Wilfred Gray-Johnson praised Ushahidi a lot…
Nate Haken stressed that Conflict Assessment doesn’t equal Early Warning. This is even more true for Conflict Forecasting. His recommendations are:
- Insure relevance to context
- Insist on consistent and sustained participation
- Link early warning to early response
- Do no harm!
- Create a local hub for local ownership/sustainability
- Be clear on what data does and doesn’t do
Two years ago, The Soul of the Machine conference had a presentation by a Salesforce Foundation which talked about using its software by charitable organizations. Michael Poffenberger described Crisis Tracker—first geospatial alert place for atrocities committed in Africa—which runs on Salesforce software.
Diffusion of Innovation
This was my panel, and I presented the UCLA’s Human Rights & International Law Online Forum.
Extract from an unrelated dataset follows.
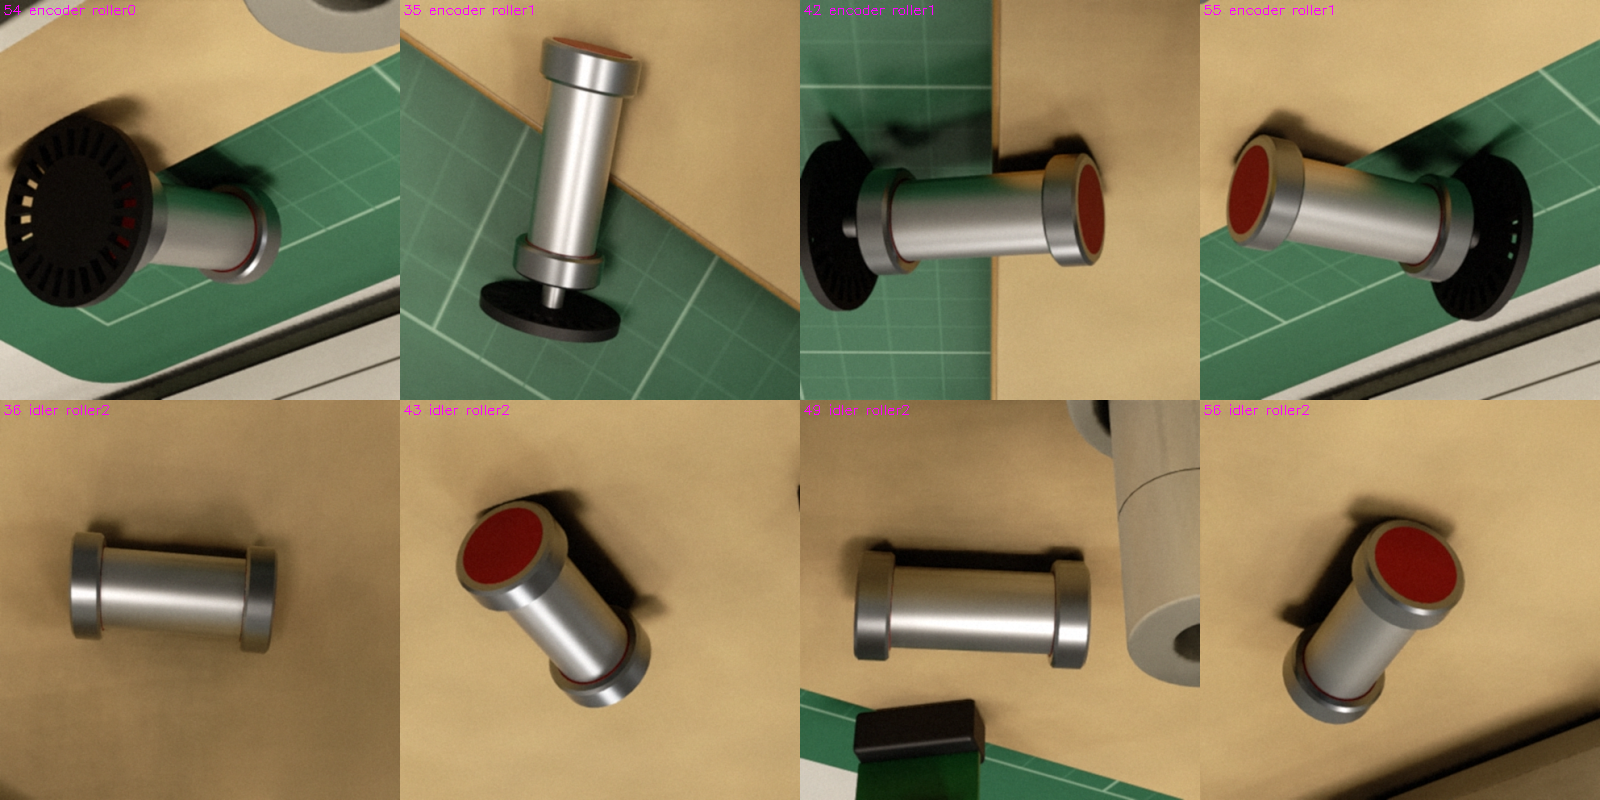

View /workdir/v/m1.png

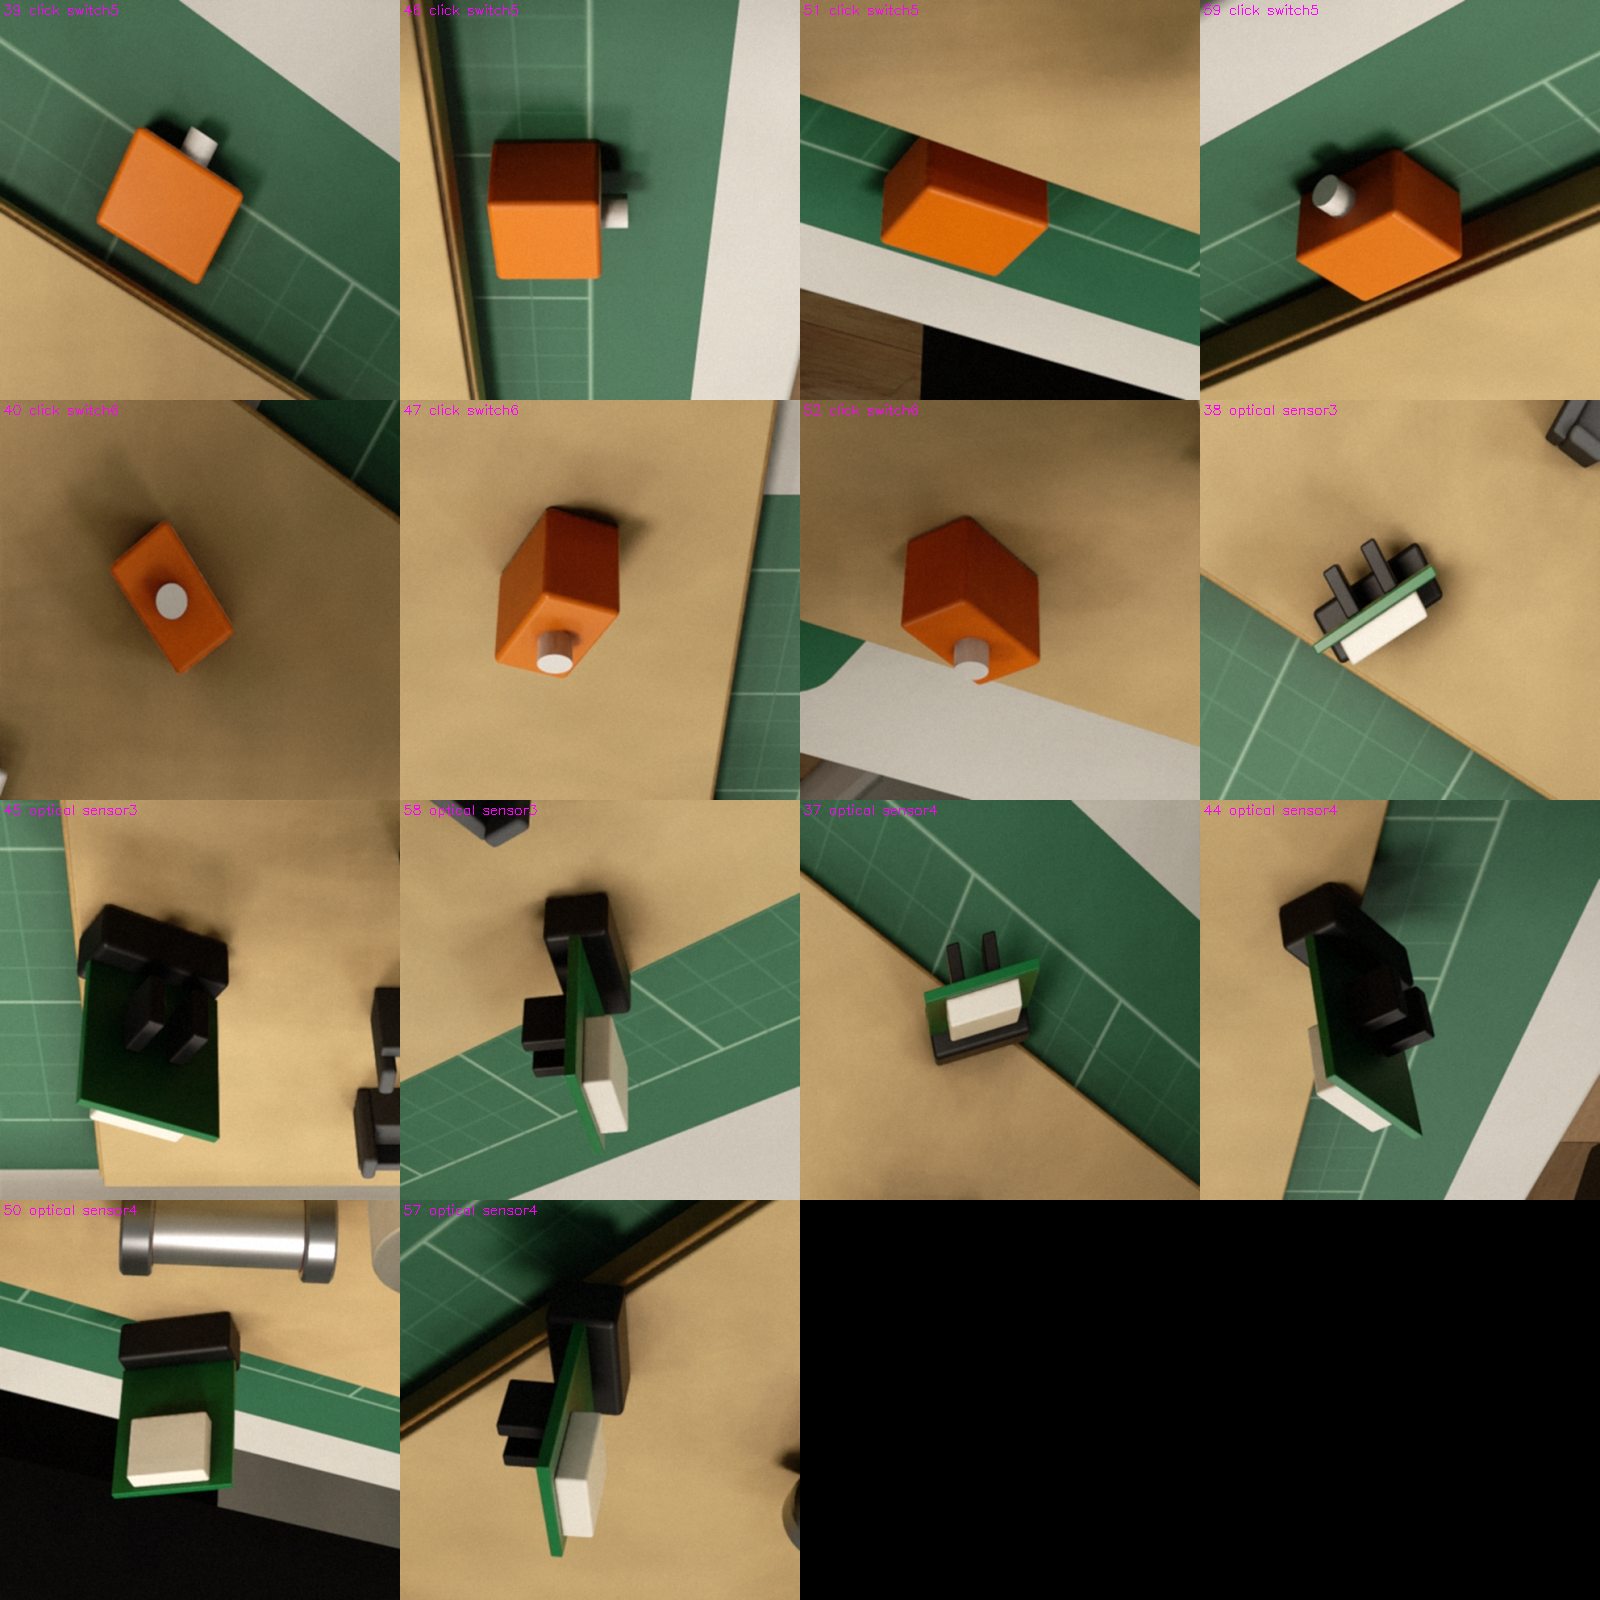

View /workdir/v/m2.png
You can see my presentation almost in full in a previous blog post.
The other presenters were Sasha Costanza-Chock, Berkman Center for Internet and Society; Stephen Humphreys, London School of Economics; and Scott McNeil, De Novo Group.
Scott runs a foundation that is “bridging this gap, helping to turn proven research and prototypes into globally distributed, royalty-free products”. Contact him if you have some great ideas!
Sasha talked about his approach to developing products:
- SUDO: Strong connection to community; Universal access to technology of choice; Diverse project team; and Open source.
- Universal Design Goals (APT): Accessible + Para + Tod@s
- Codesign Philosophy (GET): Generate ideas + Evaluate prototypes + Together
For those in on the joke: SUDO APT-GET …
And finally, Stephen Humphreys talked about human rights and climate change. He works with Geneva International Council on Human Rights Policy. He talked about the treaty signed by 160 countries that expands on the initial human rights declaration: ICESCR. Very interesting…
There was so much more, but I’m sure others will share their experiences as well. Please feel free to add information (or point out errors) by posting below!